King Henry also ordered Gilbert, William Marshal's son and successor, to hand over "a reasonable portion" of his lands to the king so that one of Rhys's grandsons, Maredudd ap Rhys Gryg, could be enfeoffed with it; Maredudd and Gilbert's mothers were distant relations, and before Maredudd had reached adulthood, he had been Gilbert's ward. To satisfy the king's demand, Gilbert gave Maredudd the section of Emlyn east of the Cuch - Emlyn Uwch Cych (Emlyn beyond the Cuch). Early the following year, in a marriage that had probably been pre-arranged, Maredudd married Isobel, the illegitimate daughter of Gilbert's elder (but now deceased) brother, William; he had effectively acquired Emlyn Uwch Cych as a dowry. Maredudd built a castle to control his part of Emlyn: Newcastle Emlyn.

===The introduction of counties===

In 1282, the Statute of Rhuddlan converted the king's lands into counties, with those enfeoffed to Maredudd (including Emlyn Uwch Cych) becoming the main part of Carmarthenshire. Carmarthenshire was administratively subdivided into a number of hundreds, with Emlyn Uwch Cych falling within Elvet Hundred. Maredudd's son, Rhys ap Maredudd had by now inherited Maredudd's baronies, which continued to exist—though now within Carmarthenshire—until Rhys committed treason in 1287, attempting a rebellion.

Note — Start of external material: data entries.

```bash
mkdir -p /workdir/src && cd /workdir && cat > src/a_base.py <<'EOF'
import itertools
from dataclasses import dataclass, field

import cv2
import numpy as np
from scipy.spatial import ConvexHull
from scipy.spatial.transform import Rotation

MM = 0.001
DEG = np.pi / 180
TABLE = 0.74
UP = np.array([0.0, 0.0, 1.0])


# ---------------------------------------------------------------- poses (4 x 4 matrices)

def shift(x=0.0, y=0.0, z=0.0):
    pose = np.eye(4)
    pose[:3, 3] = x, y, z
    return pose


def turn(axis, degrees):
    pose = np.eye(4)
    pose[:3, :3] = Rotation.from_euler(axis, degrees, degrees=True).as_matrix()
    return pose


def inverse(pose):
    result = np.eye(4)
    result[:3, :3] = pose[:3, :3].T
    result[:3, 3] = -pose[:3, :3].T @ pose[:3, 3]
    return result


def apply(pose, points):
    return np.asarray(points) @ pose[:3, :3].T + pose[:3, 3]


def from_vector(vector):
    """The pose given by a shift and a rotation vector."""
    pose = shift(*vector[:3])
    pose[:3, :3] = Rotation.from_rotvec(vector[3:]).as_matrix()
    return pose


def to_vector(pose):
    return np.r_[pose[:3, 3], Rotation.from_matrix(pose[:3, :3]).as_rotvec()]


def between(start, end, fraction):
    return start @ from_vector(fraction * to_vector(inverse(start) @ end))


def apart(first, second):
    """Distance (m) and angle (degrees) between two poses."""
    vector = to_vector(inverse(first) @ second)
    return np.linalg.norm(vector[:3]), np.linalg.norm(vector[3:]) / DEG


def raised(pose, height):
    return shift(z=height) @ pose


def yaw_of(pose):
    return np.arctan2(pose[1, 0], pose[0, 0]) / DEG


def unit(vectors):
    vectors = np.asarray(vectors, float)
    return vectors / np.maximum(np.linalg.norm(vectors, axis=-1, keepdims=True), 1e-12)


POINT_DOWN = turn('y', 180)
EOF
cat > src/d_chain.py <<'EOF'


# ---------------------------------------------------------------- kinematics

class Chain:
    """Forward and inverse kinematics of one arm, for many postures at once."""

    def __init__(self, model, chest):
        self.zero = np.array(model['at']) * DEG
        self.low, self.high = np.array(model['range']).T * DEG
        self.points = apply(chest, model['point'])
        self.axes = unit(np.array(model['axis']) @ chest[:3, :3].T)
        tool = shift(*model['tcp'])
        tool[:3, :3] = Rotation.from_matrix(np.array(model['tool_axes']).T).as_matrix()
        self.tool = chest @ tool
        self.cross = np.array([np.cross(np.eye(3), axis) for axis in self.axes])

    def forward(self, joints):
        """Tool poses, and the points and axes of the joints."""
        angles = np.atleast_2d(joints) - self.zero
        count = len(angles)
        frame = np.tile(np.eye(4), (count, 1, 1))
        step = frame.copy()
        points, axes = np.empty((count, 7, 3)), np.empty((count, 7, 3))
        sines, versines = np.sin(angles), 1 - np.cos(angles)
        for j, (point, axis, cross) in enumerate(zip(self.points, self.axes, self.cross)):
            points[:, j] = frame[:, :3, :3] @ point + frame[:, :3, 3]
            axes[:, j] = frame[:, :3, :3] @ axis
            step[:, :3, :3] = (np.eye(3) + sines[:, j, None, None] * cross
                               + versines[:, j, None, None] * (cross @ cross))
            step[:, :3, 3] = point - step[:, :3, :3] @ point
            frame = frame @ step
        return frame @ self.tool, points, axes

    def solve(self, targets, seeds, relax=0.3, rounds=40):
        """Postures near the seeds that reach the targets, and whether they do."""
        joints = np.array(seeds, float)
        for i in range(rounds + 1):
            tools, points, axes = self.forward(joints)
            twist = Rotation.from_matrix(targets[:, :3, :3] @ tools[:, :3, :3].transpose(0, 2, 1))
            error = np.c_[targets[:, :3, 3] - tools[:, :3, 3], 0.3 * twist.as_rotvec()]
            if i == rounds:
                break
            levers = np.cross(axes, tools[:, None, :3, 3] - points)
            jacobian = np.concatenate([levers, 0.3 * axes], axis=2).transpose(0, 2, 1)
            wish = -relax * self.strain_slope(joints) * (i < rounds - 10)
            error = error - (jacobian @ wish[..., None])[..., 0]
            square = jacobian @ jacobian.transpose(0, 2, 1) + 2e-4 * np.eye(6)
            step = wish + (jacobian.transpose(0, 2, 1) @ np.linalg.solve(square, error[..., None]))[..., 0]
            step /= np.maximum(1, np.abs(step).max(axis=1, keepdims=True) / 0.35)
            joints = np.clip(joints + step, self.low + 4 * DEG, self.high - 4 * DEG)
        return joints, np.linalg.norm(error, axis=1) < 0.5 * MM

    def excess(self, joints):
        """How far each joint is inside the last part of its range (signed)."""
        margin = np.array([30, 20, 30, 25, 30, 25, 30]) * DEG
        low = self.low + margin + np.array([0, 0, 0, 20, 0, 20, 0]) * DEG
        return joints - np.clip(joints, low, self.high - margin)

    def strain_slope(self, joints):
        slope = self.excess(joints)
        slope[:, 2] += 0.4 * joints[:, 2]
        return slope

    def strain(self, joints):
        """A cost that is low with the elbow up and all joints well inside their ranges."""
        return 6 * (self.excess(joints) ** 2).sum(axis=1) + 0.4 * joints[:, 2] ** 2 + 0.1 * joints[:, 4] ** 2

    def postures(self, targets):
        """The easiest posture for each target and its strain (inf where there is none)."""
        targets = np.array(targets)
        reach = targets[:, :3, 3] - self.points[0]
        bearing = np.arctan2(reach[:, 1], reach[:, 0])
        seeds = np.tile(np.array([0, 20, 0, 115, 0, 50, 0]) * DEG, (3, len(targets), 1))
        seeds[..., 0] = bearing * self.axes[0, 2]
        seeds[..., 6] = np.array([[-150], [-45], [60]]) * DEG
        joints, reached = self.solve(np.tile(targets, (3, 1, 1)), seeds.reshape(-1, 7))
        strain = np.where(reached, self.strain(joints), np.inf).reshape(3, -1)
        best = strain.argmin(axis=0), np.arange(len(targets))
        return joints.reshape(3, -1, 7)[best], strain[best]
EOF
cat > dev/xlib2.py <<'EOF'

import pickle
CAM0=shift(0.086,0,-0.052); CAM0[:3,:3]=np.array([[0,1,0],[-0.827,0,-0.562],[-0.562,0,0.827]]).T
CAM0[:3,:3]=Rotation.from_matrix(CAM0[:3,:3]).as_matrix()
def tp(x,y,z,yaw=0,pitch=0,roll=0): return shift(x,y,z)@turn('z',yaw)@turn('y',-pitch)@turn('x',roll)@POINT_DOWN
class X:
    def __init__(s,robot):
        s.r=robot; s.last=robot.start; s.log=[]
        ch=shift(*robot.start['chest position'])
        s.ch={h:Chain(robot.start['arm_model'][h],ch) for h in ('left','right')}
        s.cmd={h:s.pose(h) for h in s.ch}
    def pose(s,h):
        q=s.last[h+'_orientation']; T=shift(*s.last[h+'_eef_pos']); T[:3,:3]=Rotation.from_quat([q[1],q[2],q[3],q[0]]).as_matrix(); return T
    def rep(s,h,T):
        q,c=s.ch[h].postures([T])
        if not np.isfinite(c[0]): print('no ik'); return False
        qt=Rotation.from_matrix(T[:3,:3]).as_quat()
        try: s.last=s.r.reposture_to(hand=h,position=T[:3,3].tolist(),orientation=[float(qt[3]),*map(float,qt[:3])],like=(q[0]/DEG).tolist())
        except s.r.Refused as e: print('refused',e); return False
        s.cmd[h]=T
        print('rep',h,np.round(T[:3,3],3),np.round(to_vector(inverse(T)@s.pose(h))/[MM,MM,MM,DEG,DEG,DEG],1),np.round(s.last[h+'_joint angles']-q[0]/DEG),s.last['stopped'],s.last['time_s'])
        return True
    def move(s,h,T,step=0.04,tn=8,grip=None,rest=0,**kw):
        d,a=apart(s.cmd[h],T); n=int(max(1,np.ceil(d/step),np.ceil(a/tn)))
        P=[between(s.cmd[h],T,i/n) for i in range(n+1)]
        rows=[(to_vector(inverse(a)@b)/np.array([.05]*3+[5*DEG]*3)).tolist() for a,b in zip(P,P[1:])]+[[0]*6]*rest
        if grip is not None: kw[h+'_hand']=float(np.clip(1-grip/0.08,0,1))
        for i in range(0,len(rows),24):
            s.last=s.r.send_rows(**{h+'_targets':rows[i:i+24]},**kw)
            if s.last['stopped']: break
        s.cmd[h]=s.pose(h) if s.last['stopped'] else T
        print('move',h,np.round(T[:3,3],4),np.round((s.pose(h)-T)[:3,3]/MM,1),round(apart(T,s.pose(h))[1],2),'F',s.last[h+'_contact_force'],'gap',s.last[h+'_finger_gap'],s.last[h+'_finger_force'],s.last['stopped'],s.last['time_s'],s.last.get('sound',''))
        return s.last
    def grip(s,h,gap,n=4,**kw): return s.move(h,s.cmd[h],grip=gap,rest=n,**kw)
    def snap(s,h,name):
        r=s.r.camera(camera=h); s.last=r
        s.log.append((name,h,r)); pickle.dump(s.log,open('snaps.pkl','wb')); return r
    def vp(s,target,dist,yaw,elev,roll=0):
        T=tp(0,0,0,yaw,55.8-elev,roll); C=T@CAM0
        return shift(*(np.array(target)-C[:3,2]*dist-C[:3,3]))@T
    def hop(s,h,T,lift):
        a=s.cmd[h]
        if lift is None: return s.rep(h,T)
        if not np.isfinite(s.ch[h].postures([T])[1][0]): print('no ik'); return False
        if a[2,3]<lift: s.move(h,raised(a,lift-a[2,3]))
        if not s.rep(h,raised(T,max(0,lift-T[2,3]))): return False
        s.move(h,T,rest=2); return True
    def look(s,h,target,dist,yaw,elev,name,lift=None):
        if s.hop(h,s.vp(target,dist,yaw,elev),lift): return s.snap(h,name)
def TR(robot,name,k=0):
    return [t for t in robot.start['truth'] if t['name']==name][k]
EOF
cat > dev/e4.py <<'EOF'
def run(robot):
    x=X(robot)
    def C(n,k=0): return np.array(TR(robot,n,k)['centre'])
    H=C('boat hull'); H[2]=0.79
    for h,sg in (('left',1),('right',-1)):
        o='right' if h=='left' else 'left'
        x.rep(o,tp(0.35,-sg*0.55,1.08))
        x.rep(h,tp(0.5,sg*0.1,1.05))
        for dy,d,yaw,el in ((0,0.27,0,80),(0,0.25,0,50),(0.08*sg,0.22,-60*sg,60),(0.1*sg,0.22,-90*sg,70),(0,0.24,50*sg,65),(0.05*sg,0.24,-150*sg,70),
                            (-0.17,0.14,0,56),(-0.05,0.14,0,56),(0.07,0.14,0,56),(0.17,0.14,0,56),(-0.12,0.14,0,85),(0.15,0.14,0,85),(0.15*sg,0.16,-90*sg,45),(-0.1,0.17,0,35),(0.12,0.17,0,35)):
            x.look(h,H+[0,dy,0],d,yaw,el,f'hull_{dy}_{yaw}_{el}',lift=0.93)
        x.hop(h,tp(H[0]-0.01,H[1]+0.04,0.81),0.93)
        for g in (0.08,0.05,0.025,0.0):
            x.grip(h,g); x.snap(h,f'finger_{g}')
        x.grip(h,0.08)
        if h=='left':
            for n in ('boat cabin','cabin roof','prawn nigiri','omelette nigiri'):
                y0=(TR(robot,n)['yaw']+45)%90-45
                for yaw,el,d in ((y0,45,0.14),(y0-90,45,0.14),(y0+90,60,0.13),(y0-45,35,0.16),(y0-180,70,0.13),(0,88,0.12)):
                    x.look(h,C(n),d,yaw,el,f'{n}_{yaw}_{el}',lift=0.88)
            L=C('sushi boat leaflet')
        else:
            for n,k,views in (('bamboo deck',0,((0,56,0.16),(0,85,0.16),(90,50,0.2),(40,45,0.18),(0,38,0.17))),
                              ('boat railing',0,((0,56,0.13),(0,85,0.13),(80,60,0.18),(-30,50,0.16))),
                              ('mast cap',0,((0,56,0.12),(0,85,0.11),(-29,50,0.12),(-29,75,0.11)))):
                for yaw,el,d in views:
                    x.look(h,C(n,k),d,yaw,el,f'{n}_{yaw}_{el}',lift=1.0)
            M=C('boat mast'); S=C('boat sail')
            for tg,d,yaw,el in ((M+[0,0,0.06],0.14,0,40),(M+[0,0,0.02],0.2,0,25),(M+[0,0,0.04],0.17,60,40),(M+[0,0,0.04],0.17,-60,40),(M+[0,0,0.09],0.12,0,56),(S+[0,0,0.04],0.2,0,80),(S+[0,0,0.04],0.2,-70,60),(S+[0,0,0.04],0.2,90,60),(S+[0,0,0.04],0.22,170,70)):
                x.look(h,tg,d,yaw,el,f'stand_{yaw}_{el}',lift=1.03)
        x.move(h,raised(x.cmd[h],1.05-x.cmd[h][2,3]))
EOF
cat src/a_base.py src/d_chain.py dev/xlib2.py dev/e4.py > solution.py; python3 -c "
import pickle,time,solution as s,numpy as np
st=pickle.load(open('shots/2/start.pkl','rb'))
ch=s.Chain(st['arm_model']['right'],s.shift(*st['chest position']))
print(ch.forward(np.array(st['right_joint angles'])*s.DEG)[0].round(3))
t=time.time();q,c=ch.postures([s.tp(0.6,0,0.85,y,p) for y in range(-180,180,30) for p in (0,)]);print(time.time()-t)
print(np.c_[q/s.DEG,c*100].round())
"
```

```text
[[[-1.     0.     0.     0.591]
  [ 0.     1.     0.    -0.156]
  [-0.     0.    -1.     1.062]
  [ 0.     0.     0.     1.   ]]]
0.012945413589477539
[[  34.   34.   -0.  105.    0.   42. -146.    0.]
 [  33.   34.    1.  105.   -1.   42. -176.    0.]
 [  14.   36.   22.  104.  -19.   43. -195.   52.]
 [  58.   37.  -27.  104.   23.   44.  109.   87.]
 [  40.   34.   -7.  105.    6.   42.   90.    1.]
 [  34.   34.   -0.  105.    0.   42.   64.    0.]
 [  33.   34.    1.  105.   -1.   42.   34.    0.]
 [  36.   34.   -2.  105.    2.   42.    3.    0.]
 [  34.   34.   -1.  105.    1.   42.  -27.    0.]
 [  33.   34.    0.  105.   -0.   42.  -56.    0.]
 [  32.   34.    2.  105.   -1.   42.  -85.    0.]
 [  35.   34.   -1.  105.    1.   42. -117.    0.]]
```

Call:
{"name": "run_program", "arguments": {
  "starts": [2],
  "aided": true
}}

The part of Emlyn west of the Cuch—Emlyn Is Cych (Emlyn on this side of the Cuch)—remained part of the Marcher Lordship of Pembroke, which continued to be held by William Marshall's descendants until 1389, when the then Marcher Lord died without direct or male-line heirs; as a result, the territory defaulted to the crown. Decades later, the Marcher Lordship of Pembroke was transferred to a royal favourite, who then likewise died without legitimate children, causing it to revert once more to the crown, a pattern that would repeat itself throughout the 15th century; among others it was held by Duke Humphrey (of Gloucester), William de la Pole and Jasper Tudor.

The last gifting of the Marcher Lordship of Pembroke, now attached to the title of Marquess, was from King Henry VIII to Anne Boleyn (shortly before he married her); later, at around the time she was on trial for treason, the king passed the first Laws in Wales Act in 1535, which abolished the status of Marcher Lords, and converted the Marcher Lordship of Pembroke, together with Dewisland, into Pembrokeshire. Emlyn Is Cych became Pembrokeshire's Cilgerran Hundred.

Emlyn's name lives on in several local place names, including Newcastle Emlyn.